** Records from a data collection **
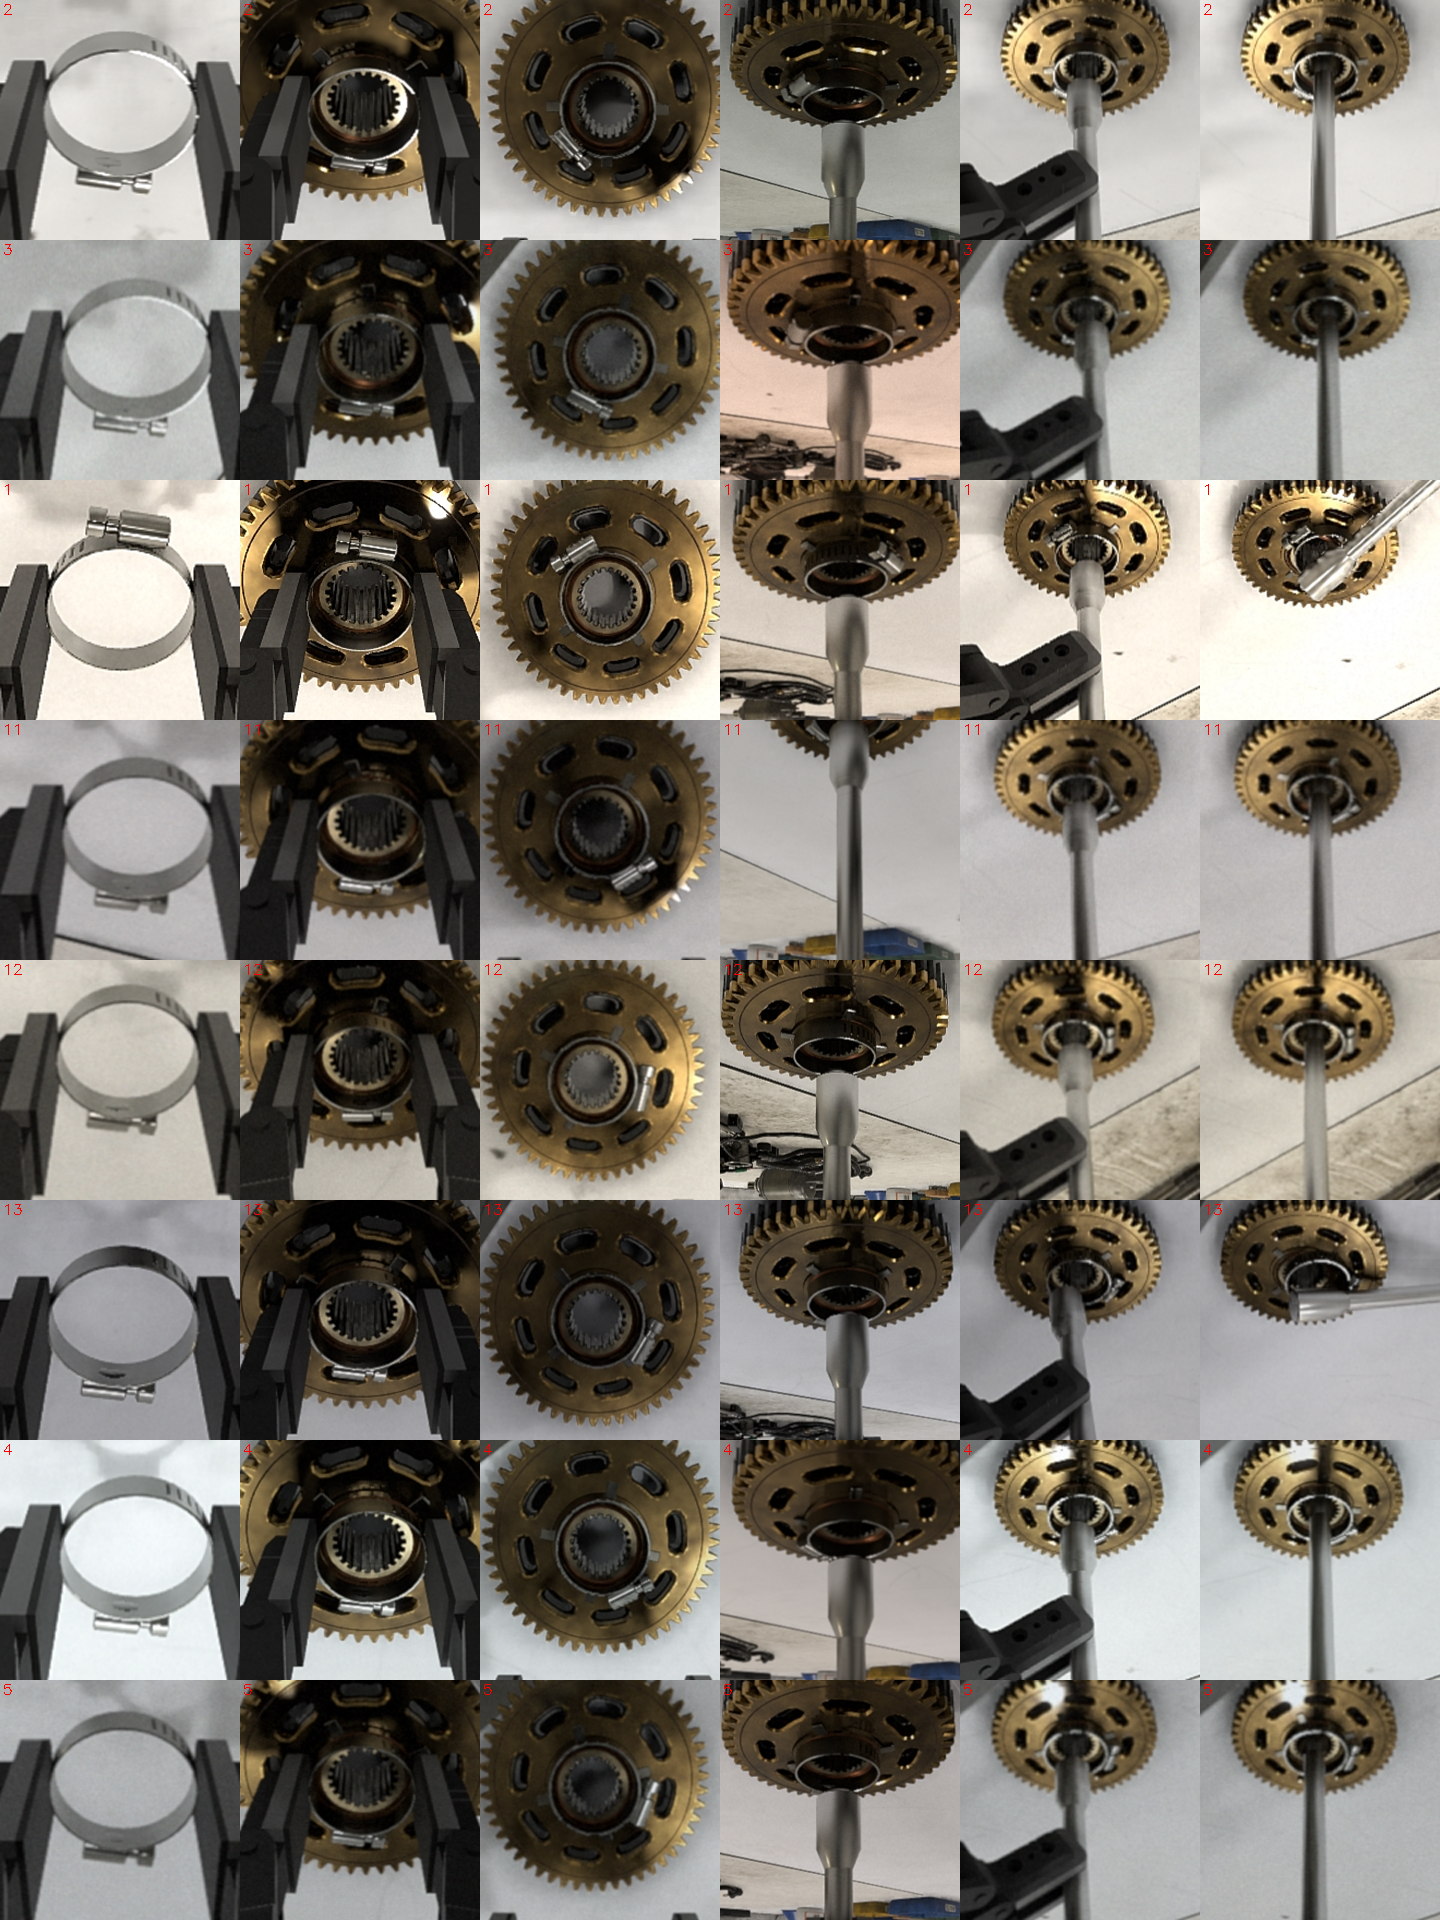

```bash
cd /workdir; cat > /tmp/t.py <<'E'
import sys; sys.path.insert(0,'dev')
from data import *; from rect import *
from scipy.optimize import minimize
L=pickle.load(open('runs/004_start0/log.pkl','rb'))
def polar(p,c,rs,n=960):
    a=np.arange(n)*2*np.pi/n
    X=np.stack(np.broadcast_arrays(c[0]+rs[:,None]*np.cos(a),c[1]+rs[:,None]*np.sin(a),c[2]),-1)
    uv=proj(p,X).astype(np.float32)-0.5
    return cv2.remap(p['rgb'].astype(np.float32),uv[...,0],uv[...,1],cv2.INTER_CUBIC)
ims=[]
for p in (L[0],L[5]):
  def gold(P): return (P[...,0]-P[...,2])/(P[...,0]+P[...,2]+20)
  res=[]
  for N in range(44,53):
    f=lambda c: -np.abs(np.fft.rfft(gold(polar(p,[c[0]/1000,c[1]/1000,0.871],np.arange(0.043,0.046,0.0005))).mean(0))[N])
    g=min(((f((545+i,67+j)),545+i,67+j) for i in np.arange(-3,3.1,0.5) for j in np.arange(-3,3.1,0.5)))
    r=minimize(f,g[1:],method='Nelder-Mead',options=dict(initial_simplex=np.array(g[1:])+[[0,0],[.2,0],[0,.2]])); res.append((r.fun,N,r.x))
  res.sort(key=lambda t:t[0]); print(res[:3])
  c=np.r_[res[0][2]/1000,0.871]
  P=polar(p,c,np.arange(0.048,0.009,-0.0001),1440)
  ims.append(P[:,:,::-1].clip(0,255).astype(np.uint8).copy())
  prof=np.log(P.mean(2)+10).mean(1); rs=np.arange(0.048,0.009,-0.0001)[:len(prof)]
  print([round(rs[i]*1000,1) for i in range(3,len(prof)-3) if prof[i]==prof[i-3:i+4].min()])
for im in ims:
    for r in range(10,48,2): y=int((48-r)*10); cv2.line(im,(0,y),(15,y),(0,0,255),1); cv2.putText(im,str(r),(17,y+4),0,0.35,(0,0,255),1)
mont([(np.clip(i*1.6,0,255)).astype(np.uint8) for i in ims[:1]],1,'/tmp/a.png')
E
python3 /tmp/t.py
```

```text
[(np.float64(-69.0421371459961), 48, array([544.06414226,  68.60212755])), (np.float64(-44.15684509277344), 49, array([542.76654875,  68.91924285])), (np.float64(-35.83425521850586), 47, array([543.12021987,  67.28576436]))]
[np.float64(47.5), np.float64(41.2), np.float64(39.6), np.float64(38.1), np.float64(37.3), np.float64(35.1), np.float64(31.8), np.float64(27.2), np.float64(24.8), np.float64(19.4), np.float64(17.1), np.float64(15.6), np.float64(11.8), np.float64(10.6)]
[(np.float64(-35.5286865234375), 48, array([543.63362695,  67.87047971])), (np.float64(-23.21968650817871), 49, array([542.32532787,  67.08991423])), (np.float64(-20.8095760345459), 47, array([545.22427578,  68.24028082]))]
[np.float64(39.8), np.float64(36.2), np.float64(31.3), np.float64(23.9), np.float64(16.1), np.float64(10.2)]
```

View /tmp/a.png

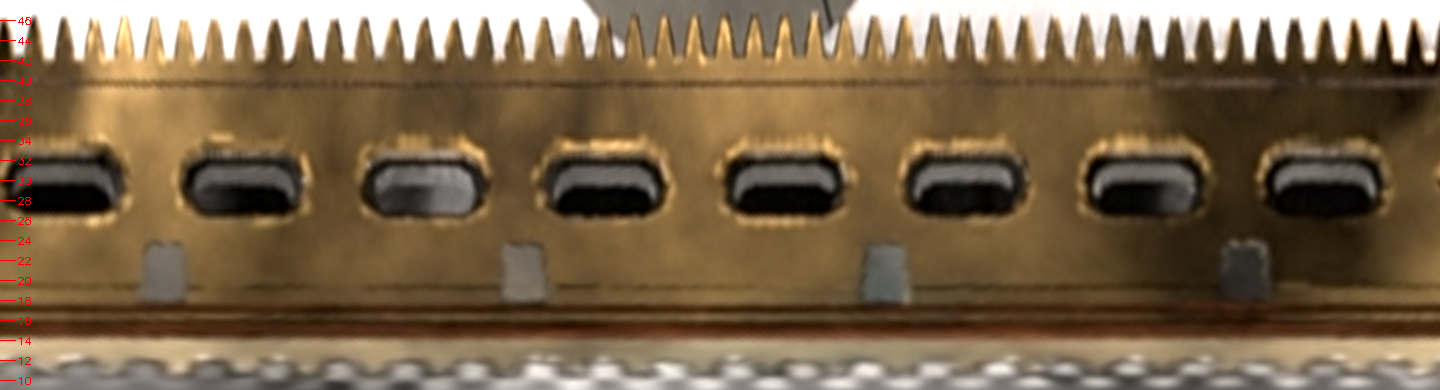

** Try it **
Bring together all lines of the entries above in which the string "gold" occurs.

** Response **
  def gold(P): return (P[...,0]-P[...,2])/(P[...,0]+P[...,2]+20)
    f=lambda c: -np.abs(np.fft.rfft(gold(polar(p,[c[0]/1000,c[1]/1000,0.871],np.arange(0.043,0.046,0.0005))).mean(0))[N])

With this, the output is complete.